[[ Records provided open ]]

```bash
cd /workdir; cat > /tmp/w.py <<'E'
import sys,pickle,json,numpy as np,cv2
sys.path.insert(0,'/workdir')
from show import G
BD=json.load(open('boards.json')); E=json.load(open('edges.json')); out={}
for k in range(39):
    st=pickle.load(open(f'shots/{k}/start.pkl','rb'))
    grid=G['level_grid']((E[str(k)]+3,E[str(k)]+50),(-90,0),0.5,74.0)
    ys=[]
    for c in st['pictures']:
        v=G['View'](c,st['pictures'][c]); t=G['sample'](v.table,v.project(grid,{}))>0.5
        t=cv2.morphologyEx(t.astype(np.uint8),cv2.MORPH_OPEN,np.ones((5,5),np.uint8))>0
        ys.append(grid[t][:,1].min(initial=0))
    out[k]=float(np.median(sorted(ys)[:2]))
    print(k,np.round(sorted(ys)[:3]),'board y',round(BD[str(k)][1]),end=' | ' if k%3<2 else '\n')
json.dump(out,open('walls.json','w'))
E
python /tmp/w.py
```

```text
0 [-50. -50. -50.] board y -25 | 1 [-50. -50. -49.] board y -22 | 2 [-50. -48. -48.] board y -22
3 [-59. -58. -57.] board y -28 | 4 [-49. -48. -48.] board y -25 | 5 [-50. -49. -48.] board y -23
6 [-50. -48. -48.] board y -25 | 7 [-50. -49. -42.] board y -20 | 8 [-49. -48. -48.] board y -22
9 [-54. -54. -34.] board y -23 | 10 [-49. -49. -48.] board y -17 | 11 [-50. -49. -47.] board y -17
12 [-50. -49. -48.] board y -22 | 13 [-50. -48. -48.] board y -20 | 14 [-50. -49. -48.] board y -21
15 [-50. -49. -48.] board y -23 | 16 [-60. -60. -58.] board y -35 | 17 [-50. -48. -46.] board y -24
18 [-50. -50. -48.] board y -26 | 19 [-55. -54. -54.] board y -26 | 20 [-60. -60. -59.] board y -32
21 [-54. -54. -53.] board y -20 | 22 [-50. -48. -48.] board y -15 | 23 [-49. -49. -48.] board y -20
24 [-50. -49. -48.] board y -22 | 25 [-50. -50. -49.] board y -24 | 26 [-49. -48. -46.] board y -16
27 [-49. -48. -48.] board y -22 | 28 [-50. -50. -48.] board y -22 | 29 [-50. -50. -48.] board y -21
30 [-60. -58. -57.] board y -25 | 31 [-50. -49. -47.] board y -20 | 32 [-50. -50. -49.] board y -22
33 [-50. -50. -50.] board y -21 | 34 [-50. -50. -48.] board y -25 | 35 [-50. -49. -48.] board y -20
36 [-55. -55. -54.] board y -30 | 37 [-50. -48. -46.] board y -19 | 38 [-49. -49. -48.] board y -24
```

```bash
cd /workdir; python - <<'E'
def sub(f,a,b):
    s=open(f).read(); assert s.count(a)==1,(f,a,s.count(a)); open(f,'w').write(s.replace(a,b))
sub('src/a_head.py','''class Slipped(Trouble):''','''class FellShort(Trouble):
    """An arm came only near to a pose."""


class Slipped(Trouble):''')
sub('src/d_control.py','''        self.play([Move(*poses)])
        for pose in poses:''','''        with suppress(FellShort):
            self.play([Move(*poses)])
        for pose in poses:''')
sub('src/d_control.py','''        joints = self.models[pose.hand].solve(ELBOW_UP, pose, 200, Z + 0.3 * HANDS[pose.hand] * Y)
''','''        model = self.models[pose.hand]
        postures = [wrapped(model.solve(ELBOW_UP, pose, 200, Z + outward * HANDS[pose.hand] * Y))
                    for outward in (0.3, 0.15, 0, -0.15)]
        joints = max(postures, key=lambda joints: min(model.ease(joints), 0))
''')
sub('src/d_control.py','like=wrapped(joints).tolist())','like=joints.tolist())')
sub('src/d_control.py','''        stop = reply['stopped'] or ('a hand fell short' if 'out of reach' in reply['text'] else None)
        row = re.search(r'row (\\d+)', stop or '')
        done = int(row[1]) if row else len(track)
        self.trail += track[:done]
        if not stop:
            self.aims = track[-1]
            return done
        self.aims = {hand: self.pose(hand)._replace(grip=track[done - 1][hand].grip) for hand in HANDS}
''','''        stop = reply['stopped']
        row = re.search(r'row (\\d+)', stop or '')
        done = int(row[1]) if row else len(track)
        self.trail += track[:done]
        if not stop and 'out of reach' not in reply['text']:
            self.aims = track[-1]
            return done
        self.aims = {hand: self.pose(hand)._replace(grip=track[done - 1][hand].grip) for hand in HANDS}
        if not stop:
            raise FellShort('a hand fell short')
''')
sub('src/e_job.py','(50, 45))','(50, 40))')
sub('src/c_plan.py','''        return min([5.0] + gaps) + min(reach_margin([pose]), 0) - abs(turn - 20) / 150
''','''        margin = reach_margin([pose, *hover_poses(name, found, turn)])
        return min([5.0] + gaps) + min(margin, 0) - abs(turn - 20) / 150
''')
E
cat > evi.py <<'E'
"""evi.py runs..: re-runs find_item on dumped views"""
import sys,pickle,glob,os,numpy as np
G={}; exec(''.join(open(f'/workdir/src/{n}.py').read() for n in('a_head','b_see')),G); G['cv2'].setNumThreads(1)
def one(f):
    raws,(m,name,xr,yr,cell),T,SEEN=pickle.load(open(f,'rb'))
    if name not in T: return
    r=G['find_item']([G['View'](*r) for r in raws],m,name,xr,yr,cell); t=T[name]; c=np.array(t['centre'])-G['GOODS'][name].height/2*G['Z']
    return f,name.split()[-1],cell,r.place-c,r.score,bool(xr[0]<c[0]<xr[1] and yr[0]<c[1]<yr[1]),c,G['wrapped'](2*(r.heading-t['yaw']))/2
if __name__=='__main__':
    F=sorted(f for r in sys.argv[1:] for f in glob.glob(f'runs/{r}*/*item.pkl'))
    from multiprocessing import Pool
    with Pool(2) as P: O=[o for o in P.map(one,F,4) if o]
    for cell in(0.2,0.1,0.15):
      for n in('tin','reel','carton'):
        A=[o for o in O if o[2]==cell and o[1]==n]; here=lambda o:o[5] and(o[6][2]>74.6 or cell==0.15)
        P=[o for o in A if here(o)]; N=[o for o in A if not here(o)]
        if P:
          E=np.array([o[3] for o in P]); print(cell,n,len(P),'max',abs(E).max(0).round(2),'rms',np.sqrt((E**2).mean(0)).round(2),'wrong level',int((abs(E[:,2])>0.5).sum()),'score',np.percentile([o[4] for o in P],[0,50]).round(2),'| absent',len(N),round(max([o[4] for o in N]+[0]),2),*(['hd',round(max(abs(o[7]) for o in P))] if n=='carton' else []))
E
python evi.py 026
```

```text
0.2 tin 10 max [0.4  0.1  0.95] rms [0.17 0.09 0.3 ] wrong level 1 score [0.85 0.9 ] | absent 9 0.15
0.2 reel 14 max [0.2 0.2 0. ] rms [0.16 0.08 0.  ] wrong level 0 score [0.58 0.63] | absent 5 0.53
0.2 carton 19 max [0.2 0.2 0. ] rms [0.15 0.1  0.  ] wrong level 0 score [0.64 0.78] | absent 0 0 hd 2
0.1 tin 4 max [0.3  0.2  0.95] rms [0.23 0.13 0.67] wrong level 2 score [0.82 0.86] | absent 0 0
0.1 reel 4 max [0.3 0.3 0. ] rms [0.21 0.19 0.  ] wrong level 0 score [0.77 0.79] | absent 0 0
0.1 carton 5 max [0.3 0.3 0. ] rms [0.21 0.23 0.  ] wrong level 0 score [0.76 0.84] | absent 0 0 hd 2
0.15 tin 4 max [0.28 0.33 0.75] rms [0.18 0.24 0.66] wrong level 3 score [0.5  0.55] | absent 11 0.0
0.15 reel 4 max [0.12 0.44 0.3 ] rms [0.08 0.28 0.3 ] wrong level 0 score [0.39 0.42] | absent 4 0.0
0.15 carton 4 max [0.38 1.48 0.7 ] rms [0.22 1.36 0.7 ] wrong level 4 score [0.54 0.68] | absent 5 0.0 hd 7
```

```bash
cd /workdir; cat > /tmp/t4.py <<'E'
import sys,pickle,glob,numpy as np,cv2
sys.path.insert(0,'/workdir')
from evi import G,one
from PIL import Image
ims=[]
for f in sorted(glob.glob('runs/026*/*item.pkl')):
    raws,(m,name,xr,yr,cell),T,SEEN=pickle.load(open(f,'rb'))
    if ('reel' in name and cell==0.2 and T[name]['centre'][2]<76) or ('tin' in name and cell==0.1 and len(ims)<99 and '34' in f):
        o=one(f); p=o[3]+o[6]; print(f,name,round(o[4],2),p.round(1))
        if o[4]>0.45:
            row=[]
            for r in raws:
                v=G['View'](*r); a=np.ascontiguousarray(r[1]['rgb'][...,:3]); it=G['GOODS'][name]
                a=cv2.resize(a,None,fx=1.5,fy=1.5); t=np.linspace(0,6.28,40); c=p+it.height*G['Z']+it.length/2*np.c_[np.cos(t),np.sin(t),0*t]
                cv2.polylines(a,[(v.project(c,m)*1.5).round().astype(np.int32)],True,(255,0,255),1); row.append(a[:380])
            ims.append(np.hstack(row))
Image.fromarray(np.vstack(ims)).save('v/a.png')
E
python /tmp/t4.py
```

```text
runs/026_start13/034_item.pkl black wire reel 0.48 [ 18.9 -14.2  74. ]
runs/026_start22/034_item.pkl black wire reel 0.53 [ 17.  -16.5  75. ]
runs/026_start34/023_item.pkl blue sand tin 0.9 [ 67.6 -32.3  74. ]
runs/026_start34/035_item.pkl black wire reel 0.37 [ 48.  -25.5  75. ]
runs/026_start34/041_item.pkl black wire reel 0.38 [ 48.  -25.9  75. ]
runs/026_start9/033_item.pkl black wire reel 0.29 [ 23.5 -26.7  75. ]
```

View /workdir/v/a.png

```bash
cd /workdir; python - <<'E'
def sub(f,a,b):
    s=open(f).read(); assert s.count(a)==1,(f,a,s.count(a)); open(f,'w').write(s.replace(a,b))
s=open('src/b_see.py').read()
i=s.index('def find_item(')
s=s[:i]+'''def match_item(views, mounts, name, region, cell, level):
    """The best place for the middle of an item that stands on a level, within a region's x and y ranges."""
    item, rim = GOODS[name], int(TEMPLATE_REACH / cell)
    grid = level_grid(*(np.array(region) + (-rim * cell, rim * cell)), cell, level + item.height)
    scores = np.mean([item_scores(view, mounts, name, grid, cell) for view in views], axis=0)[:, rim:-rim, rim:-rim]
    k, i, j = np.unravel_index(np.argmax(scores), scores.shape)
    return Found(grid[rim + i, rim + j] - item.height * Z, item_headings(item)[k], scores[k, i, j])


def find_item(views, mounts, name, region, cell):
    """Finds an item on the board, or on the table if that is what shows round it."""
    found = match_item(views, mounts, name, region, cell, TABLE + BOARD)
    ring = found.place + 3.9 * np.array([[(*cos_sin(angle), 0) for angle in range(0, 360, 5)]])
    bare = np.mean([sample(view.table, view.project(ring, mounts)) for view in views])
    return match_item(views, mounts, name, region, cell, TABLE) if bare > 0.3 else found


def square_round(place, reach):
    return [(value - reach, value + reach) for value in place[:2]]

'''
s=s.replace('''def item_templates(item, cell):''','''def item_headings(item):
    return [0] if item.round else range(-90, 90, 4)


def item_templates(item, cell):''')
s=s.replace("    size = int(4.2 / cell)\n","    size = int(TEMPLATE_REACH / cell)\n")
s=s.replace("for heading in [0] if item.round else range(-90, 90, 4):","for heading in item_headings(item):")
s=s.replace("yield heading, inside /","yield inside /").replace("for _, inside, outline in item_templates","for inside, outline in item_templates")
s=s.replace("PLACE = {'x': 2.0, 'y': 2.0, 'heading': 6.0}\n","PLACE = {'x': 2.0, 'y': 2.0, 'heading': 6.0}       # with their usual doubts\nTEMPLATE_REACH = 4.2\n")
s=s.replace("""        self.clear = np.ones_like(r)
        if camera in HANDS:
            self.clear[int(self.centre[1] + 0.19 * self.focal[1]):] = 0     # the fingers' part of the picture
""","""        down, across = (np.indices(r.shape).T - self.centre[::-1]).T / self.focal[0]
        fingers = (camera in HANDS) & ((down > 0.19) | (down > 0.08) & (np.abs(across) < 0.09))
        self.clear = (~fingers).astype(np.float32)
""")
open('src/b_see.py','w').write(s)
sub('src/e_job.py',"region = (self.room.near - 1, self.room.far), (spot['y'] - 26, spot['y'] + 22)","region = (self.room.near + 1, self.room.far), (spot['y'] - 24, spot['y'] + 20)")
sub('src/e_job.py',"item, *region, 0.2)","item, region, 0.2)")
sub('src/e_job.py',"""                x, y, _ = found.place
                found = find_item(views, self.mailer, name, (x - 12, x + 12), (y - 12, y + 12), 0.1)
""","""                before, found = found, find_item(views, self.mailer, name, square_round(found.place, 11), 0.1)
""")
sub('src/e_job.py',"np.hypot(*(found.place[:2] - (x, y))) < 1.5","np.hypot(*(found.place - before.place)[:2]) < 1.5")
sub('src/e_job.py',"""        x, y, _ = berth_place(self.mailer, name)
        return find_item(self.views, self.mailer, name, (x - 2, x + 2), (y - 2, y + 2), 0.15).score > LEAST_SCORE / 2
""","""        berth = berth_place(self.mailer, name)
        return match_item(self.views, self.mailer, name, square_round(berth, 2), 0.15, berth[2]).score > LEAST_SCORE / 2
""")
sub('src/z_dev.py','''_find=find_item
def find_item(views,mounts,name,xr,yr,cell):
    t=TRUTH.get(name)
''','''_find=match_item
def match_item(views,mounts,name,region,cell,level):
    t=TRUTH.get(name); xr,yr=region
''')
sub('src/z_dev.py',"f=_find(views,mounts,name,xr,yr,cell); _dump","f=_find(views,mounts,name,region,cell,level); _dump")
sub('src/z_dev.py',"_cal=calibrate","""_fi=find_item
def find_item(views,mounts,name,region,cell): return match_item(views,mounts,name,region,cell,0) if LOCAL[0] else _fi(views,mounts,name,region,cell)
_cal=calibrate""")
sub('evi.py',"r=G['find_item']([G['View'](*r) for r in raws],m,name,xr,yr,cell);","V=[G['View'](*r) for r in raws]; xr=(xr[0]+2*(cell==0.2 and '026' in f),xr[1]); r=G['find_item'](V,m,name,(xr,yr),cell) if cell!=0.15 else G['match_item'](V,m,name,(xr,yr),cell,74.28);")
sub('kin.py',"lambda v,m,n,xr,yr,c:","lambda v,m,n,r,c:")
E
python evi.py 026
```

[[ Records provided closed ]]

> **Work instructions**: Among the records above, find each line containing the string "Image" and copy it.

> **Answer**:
from PIL import Image
Image.fromarray(np.vstack(ims)).save('v/a.png')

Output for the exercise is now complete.